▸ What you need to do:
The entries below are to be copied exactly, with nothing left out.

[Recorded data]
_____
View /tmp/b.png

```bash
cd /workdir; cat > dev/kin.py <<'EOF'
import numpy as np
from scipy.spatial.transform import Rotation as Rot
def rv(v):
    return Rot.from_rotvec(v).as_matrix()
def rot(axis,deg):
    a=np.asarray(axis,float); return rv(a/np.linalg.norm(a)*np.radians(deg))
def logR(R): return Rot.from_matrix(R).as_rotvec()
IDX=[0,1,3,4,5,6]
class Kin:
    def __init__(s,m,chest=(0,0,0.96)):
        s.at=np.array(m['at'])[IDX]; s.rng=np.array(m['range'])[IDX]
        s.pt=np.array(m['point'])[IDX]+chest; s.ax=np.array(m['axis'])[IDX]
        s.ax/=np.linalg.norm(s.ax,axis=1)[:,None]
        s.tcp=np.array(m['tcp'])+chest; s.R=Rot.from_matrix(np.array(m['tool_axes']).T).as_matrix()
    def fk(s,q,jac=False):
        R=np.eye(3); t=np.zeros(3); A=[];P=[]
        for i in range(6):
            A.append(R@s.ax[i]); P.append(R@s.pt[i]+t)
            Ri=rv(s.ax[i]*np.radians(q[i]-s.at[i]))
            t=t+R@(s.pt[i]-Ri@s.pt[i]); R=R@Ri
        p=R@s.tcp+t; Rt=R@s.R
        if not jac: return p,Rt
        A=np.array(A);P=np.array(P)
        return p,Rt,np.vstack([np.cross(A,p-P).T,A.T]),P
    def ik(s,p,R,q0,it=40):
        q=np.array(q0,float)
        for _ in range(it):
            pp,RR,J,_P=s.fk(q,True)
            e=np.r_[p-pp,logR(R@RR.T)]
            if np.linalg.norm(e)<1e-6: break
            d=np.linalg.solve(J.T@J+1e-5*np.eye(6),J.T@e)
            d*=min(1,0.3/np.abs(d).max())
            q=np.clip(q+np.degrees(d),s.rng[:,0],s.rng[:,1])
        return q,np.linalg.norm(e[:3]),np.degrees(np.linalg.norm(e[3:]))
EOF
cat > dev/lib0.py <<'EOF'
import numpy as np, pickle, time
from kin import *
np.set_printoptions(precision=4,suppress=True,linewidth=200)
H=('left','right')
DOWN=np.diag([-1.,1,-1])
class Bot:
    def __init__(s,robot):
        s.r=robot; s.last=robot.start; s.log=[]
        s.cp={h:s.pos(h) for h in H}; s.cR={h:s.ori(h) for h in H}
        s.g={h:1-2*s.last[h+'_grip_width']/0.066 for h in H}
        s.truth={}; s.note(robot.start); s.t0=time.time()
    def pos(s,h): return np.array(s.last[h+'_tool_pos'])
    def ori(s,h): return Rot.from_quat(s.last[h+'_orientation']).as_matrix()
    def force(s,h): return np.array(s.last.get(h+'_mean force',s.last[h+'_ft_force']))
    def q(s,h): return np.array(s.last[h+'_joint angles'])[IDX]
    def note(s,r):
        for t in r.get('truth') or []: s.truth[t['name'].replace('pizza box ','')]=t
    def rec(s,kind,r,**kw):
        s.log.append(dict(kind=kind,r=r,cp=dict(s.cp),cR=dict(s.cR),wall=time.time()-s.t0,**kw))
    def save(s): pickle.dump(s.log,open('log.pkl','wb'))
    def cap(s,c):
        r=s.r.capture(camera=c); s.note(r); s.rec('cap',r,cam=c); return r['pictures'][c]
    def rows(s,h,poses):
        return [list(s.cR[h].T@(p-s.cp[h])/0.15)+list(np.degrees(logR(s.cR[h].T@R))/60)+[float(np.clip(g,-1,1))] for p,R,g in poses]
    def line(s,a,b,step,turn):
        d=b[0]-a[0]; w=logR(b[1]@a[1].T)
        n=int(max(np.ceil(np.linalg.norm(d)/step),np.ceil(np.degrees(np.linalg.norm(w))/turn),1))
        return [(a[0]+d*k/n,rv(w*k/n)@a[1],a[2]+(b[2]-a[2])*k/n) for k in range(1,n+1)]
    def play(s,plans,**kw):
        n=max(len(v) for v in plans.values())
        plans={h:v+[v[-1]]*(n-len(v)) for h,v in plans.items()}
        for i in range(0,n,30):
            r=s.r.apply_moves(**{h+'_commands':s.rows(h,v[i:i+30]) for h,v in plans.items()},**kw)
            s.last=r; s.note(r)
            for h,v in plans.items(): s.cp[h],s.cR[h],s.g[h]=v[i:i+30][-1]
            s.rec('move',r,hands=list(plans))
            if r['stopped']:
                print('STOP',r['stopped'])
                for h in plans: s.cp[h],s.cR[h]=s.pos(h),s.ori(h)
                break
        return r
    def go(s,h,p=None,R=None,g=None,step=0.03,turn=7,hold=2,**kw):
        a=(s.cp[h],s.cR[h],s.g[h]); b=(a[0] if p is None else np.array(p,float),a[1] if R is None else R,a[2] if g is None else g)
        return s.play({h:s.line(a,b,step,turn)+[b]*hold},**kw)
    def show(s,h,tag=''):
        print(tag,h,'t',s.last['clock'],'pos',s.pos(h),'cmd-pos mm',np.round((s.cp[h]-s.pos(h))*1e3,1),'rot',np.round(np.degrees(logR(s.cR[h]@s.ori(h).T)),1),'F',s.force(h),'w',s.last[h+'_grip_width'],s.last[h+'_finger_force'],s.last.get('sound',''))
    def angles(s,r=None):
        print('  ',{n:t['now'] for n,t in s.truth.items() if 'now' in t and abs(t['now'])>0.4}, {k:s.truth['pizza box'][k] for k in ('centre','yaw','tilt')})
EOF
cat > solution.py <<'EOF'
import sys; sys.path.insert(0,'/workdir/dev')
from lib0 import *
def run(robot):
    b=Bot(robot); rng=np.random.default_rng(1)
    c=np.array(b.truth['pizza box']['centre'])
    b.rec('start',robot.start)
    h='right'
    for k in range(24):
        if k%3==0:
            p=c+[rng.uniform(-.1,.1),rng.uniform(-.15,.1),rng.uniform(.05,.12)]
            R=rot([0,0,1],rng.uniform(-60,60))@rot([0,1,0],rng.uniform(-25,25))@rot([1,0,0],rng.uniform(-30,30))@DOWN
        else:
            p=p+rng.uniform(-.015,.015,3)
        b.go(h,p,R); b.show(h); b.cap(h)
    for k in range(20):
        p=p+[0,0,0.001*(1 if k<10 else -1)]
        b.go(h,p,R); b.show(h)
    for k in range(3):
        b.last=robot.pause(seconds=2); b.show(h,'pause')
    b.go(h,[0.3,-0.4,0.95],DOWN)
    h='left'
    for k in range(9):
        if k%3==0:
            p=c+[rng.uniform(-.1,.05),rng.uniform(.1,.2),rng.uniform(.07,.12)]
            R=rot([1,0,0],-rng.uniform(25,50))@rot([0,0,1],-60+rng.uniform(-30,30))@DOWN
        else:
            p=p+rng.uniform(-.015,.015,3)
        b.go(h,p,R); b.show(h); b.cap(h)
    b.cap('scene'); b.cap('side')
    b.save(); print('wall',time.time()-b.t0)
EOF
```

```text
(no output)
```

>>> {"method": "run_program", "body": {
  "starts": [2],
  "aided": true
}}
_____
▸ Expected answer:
View /tmp/b.png

```bash
cd /workdir; cat > dev/kin.py <<'EOF'
import numpy as np
from scipy.spatial.transform import Rotation as Rot
def rv(v):
    return Rot.from_rotvec(v).as_matrix()
def rot(axis,deg):
    a=np.asarray(axis,float); return rv(a/np.linalg.norm(a)*np.radians(deg))
def logR(R): return Rot.from_matrix(R).as_rotvec()
IDX=[0,1,3,4,5,6]
class Kin:
    def __init__(s,m,chest=(0,0,0.96)):
        s.at=np.array(m['at'])[IDX]; s.rng=np.array(m['range'])[IDX]
        s.pt=np.array(m['point'])[IDX]+chest; s.ax=np.array(m['axis'])[IDX]
        s.ax/=np.linalg.norm(s.ax,axis=1)[:,None]
        s.tcp=np.array(m['tcp'])+chest; s.R=Rot.from_matrix(np.array(m['tool_axes']).T).as_matrix()
    def fk(s,q,jac=False):
        R=np.eye(3); t=np.zeros(3); A=[];P=[]
        for i in range(6):
            A.append(R@s.ax[i]); P.append(R@s.pt[i]+t)
            Ri=rv(s.ax[i]*np.radians(q[i]-s.at[i]))
            t=t+R@(s.pt[i]-Ri@s.pt[i]); R=R@Ri
        p=R@s.tcp+t; Rt=R@s.R
        if not jac: return p,Rt
        A=np.array(A);P=np.array(P)
        return p,Rt,np.vstack([np.cross(A,p-P).T,A.T]),P
    def ik(s,p,R,q0,it=40):
        q=np.array(q0,float)
        for _ in range(it):
            pp,RR,J,_P=s.fk(q,True)
            e=np.r_[p-pp,logR(R@RR.T)]
            if np.linalg.norm(e)<1e-6: break
            d=np.linalg.solve(J.T@J+1e-5*np.eye(6),J.T@e)
            d*=min(1,0.3/np.abs(d).max())
            q=np.clip(q+np.degrees(d),s.rng[:,0],s.rng[:,1])
        return q,np.linalg.norm(e[:3]),np.degrees(np.linalg.norm(e[3:]))
EOF
cat > dev/lib0.py <<'EOF'
import numpy as np, pickle, time
from kin import *
np.set_printoptions(precision=4,suppress=True,linewidth=200)
H=('left','right')
DOWN=np.diag([-1.,1,-1])
class Bot:
    def __init__(s,robot):
        s.r=robot; s.last=robot.start; s.log=[]
        s.cp={h:s.pos(h) for h in H}; s.cR={h:s.ori(h) for h in H}
        s.g={h:1-2*s.last[h+'_grip_width']/0.066 for h in H}
        s.truth={}; s.note(robot.start); s.t0=time.time()
    def pos(s,h): return np.array(s.last[h+'_tool_pos'])
    def ori(s,h): return Rot.from_quat(s.last[h+'_orientation']).as_matrix()
    def force(s,h): return np.array(s.last.get(h+'_mean force',s.last[h+'_ft_force']))
    def q(s,h): return np.array(s.last[h+'_joint angles'])[IDX]
    def note(s,r):
        for t in r.get('truth') or []: s.truth[t['name'].replace('pizza box ','')]=t
    def rec(s,kind,r,**kw):
        s.log.append(dict(kind=kind,r=r,cp=dict(s.cp),cR=dict(s.cR),wall=time.time()-s.t0,**kw))
    def save(s): pickle.dump(s.log,open('log.pkl','wb'))
    def cap(s,c):
        r=s.r.capture(camera=c); s.note(r); s.rec('cap',r,cam=c); return r['pictures'][c]
    def rows(s,h,poses):
        return [list(s.cR[h].T@(p-s.cp[h])/0.15)+list(np.degrees(logR(s.cR[h].T@R))/60)+[float(np.clip(g,-1,1))] for p,R,g in poses]
    def line(s,a,b,step,turn):
        d=b[0]-a[0]; w=logR(b[1]@a[1].T)
        n=int(max(np.ceil(np.linalg.norm(d)/step),np.ceil(np.degrees(np.linalg.norm(w))/turn),1))
        return [(a[0]+d*k/n,rv(w*k/n)@a[1],a[2]+(b[2]-a[2])*k/n) for k in range(1,n+1)]
    def play(s,plans,**kw):
        n=max(len(v) for v in plans.values())
        plans={h:v+[v[-1]]*(n-len(v)) for h,v in plans.items()}
        for i in range(0,n,30):
            r=s.r.apply_moves(**{h+'_commands':s.rows(h,v[i:i+30]) for h,v in plans.items()},**kw)
            s.last=r; s.note(r)
            for h,v in plans.items(): s.cp[h],s.cR[h],s.g[h]=v[i:i+30][-1]
            s.rec('move',r,hands=list(plans))
            if r['stopped']:
                print('STOP',r['stopped'])
                for h in plans: s.cp[h],s.cR[h]=s.pos(h),s.ori(h)
                break
        return r
    def go(s,h,p=None,R=None,g=None,step=0.03,turn=7,hold=2,**kw):
        a=(s.cp[h],s.cR[h],s.g[h]); b=(a[0] if p is None else np.array(p,float),a[1] if R is None else R,a[2] if g is None else g)
        return s.play({h:s.line(a,b,step,turn)+[b]*hold},**kw)
    def show(s,h,tag=''):
        print(tag,h,'t',s.last['clock'],'pos',s.pos(h),'cmd-pos mm',np.round((s.cp[h]-s.pos(h))*1e3,1),'rot',np.round(np.degrees(logR(s.cR[h]@s.ori(h).T)),1),'F',s.force(h),'w',s.last[h+'_grip_width'],s.last[h+'_finger_force'],s.last.get('sound',''))
    def angles(s,r=None):
        print('  ',{n:t['now'] for n,t in s.truth.items() if 'now' in t and abs(t['now'])>0.4}, {k:s.truth['pizza box'][k] for k in ('centre','yaw','tilt')})
EOF
cat > solution.py <<'EOF'
import sys; sys.path.insert(0,'/workdir/dev')
from lib0 import *
def run(robot):
    b=Bot(robot); rng=np.random.default_rng(1)
    c=np.array(b.truth['pizza box']['centre'])
    b.rec('start',robot.start)
    h='right'
    for k in range(24):
        if k%3==0:
            p=c+[rng.uniform(-.1,.1),rng.uniform(-.15,.1),rng.uniform(.05,.12)]
            R=rot([0,0,1],rng.uniform(-60,60))@rot([0,1,0],rng.uniform(-25,25))@rot([1,0,0],rng.uniform(-30,30))@DOWN
        else:
            p=p+rng.uniform(-.015,.015,3)
        b.go(h,p,R); b.show(h); b.cap(h)
    for k in range(20):
        p=p+[0,0,0.001*(1 if k<10 else -1)]
        b.go(h,p,R); b.show(h)
    for k in range(3):
        b.last=robot.pause(seconds=2); b.show(h,'pause')
    b.go(h,[0.3,-0.4,0.95],DOWN)
    h='left'
    for k in range(9):
        if k%3==0:
            p=c+[rng.uniform(-.1,.05),rng.uniform(.1,.2),rng.uniform(.07,.12)]
            R=rot([1,0,0],-rng.uniform(25,50))@rot([0,0,1],-60+rng.uniform(-30,30))@DOWN
        else:
            p=p+rng.uniform(-.015,.015,3)
        b.go(h,p,R); b.show(h); b.cap(h)
    b.cap('scene'); b.cap('side')
    b.save(); print('wall',time.time()-b.t0)
EOF
```

```text
(no output)
```

>>> {"method": "run_program", "body": {
  "starts": [2],
  "aided": true
}}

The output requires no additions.